7. Initially, the protestors weren't looking for Montgomery to desegregate its public transportation system.

The boycott organizers' demands didn’t require changing segregation laws—at first. Initially, the group was demanding seemingly simple courtesies, such as hiring Black drivers and having the buses stop on every corner in Black neighborhoods (just as they did in white neighborhoods). The also asked that white passengers fill the bus from the front and Black passengers from the back, so that Black passengers weren’t forced into standing-room only sections while white sections remained sparsely seated. Those goals gradually changed as the boycott continued and Browder v. Gayle moved through the federal and supreme courts.

8. Martin Luther King Jr. was only 26 when he joined the movement.

John Goodwin/Getty Images

King was a relative newcomer when he was elected president of the Montgomery Improvement Association (MIA), an organization founded on the same Christian principles of nonviolence that guided King throughout his career. His principles were put to an early test when an unknown white supremacist bombed his home on January 30, 1956. (Fortunately, no one was harmed.) King was chosen because he was largely unknown, unlike E.D. Nixon, the local NAACP leader, who was instrumental in organizing the community, but who also had a long history of confrontations with local politicians.

9. Carpools and underground food sales helped fund the boycott.

To help people avoid taking buses, Montgomery churches organized carpools. They purchased several station wagons to help with the operation, dubbing them “rolling churches.” However, local insurance companies wouldn’t provide coverage as they didn't want to support the protests, even indirectly. Instead, King found insurance through Lloyd’s of London, which, ironically, had once insured ships that carried enslaved people during 18th- and 19th-century ocean crossings.

Funding to buy these vehicles, insurance, and gas came from across the community, including from Georgia Gilmore, a cook who organized an informal diner called the Club from Nowhere to feed boycotters and raise money.

10. Working-class Black women were instrumental in the boycott’s success.

At the time of the boycott, Rosa Parks worked was a seamstress at the Montgomery Fair department store, and she was hardly the only working-class woman who made the boycott a success. “Were it not for maids, cooks, and nannies, the boycott would not have succeeded,” Dr. Autrey says. “They were the primary riders, and they also received the brunt of the hostile treatment. These women were fed up and were primed to take a role in the boycott.”

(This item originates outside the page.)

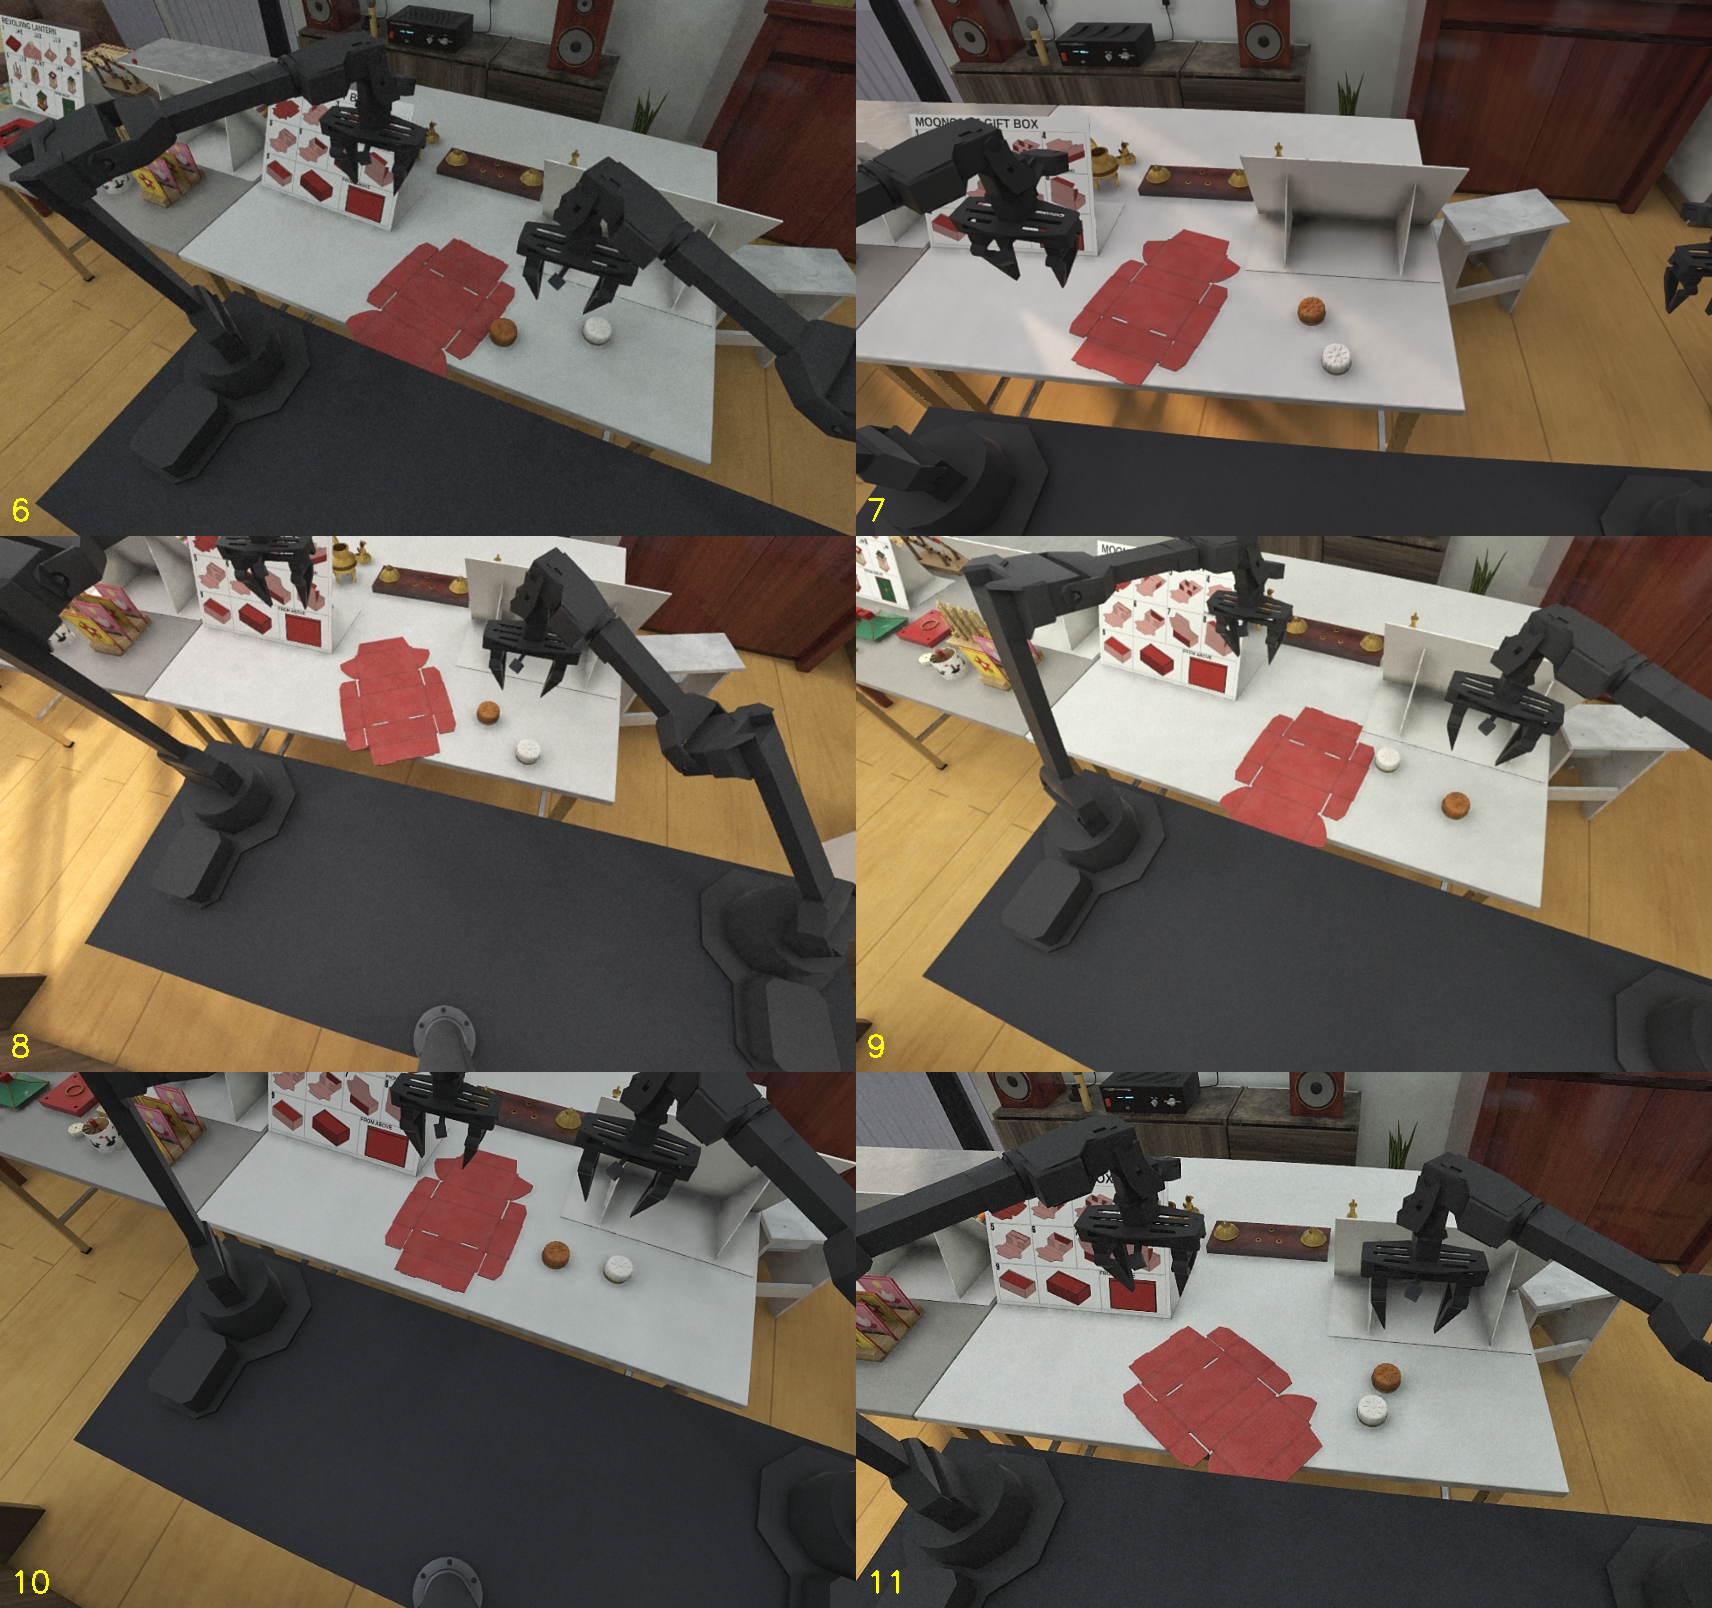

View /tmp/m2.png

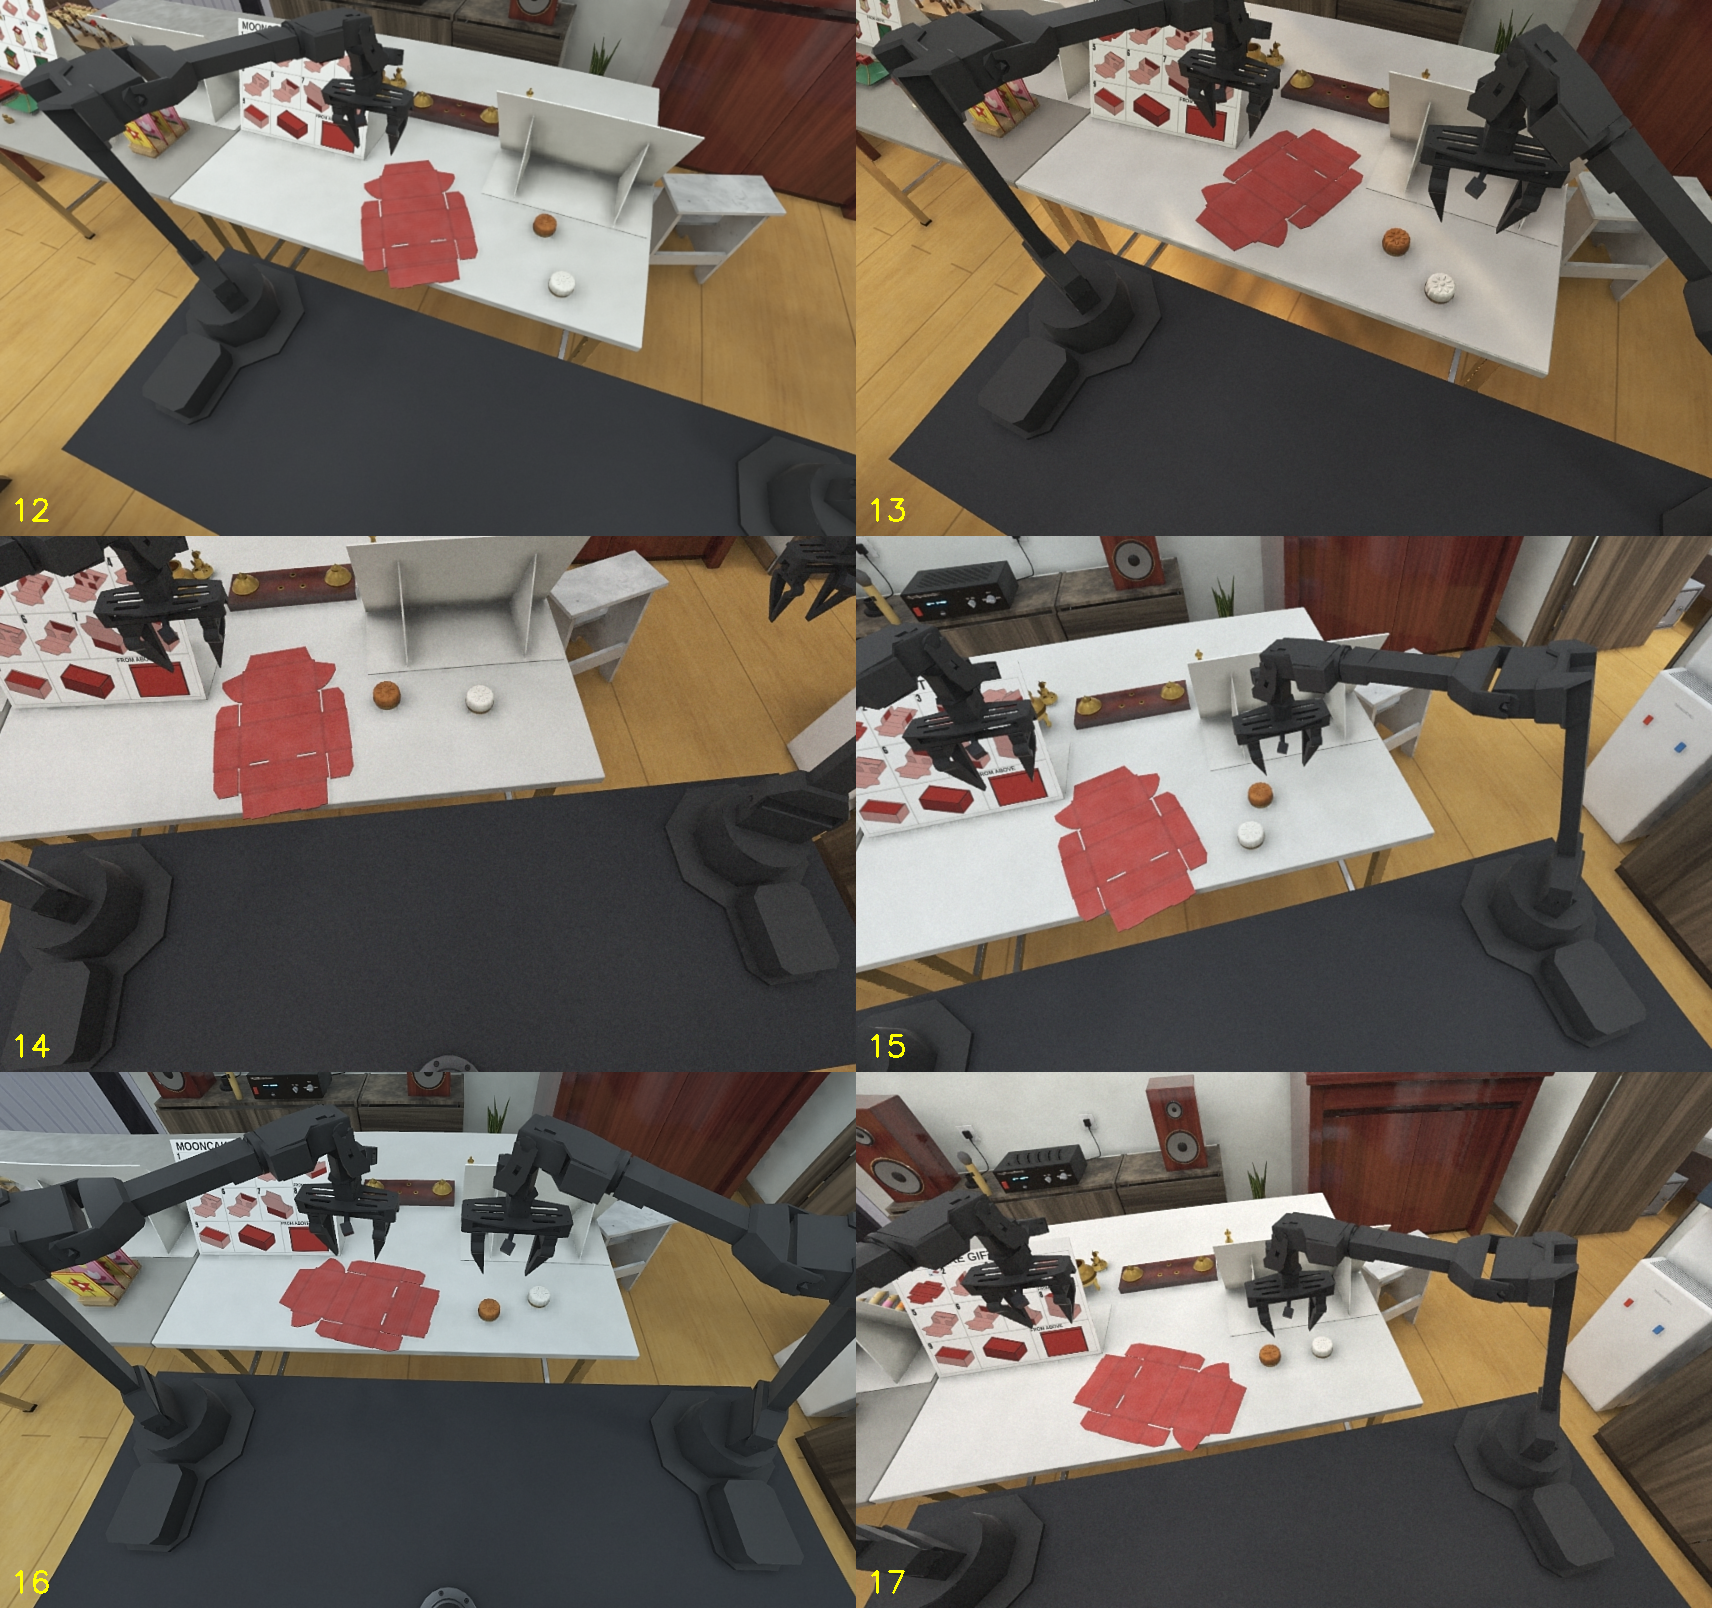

Many women walked miles to work instead of riding the bus or even carpooling. When a reporter asked one such woman, Mother Pollard, if she was tired, she responded, “My feet is tired, but my soul is rested.”

Though the Montgomery bus boycott ended more than 60 years ago, the effects of the movement are still felt—and honored—today. Beginning this month, a new initiative—spearheaded by Steven L. Reed, Montgomery’s first Black mayor—the city will be reserving one seat on every Montgomery bus in Rosa Parks’s honor.